The technique for epidural analgesia is presented in Figure 26-1.

Axial Plane

1. 
   

   Place the ultrasound probe between the spinous process.

   
   
2. 
   

   Determine the location of the spinous and transverse processes.

   
   
3. 
   

   Gently slide the probe cephalad or caudad until the dura and the epidural space can be located.

   
   
4. 
   

   Use the depth indicator to measure the exact distance of the epidural space from the skin.

   
   
5. 
   

   Mark the ends of the probe bilaterally and in the midline.

   
   
6. 
   

   A line intersecting these two lines will provide a point of entry of the needle.

   
   
7. 
   

   The exact distance for the needle to enter into the epidural space to the predetermined area allows the operator to advance the needle to the specified depth.

   
   
8. 
   

   If real-time ultrasonography is used, it is imperative to use loss of resistance with saline or local anesthetic solution for determining the depth of the space.

The brachial plexus supplies the pain fibers to the upper extremity.

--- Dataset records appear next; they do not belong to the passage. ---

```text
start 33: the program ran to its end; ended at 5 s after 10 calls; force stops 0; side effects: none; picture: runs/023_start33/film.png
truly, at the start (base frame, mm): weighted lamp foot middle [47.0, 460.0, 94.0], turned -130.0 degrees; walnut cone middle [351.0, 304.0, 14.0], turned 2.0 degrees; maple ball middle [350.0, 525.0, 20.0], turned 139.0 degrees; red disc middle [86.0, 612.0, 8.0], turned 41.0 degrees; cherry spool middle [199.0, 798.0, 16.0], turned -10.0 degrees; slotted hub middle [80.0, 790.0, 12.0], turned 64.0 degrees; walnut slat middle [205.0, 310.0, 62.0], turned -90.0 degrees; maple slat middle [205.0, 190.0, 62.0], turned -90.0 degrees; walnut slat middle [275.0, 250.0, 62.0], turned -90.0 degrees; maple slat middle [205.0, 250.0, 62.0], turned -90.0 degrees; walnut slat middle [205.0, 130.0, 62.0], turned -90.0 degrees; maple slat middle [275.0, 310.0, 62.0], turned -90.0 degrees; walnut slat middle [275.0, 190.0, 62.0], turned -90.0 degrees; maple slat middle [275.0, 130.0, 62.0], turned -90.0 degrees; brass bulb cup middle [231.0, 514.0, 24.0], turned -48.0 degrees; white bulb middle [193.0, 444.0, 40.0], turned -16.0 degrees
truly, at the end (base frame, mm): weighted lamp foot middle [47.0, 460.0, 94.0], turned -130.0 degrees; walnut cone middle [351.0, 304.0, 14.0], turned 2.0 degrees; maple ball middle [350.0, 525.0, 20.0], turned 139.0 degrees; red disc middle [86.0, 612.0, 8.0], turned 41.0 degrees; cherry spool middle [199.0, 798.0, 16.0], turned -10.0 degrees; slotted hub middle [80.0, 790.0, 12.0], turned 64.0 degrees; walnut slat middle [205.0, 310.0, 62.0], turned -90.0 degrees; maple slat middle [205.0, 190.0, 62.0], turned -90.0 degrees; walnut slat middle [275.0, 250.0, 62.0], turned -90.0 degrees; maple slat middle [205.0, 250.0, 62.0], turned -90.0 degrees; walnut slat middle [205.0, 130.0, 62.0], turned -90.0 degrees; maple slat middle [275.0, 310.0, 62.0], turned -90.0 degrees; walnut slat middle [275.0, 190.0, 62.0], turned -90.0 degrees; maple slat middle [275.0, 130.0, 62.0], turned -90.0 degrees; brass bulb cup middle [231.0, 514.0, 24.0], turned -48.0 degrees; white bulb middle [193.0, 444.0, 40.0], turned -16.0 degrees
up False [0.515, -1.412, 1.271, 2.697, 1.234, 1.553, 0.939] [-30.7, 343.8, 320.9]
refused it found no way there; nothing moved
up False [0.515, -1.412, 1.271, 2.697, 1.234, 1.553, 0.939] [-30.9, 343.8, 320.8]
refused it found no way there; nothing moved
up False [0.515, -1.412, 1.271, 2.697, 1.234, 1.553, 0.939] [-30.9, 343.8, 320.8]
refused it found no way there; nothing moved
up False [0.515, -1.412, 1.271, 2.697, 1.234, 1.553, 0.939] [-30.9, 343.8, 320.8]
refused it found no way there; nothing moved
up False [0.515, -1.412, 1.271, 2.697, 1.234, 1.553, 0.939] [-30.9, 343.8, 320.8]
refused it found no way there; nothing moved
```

It is derived from the cervical roots C5, C6, C7, C8, and T1. It is important to understand the multiple approaches to the brachial plexus for a variety of surgical procedures, depending on the area that is being operated on (Table 26-2). This technique can also be used for pain relief in critically ill trauma victims in the ICU.¹¹ This block has the advantage of increasing blood supply, thereby potentially improving perfusion to the compromised upper extremity.¹² The approach to the brachial plexus is at the interscalene (roots), supraclavicular (trunks), infraclavicular (divisions and cords), and axillary (branches) levels of the brachial plexus in the arm (Tables 26-2 and 26-3).^13,14 If an indwelling catheter is placed for trauma or vascular insufficiency, we prefer using the infraclavicular approach.^15,16 The supraclavicular approach is an easier approach, especially if there is significant trauma in the upper extremity, because this can reduce arm movement during performance of the block. The ultrasound technique for each one of these approaches is well described. Often, operator preference determines the approach used. We tend to use the supraclavicular approach for most fractures. For larger limb salvage procedures that require multiple days of intense pain control, an indwelling infraclavicular approach is preferred. The volume of local anesthetic solution varies, depending on the access. For most pain control, however, a volume of 15 mL of local anesthetic solution (0.2% ropivacaine or 0.25% bupivacaine) can provide adequate analgesia. In children, a dose of 0.2 mL/kg of local anesthetic solution is used.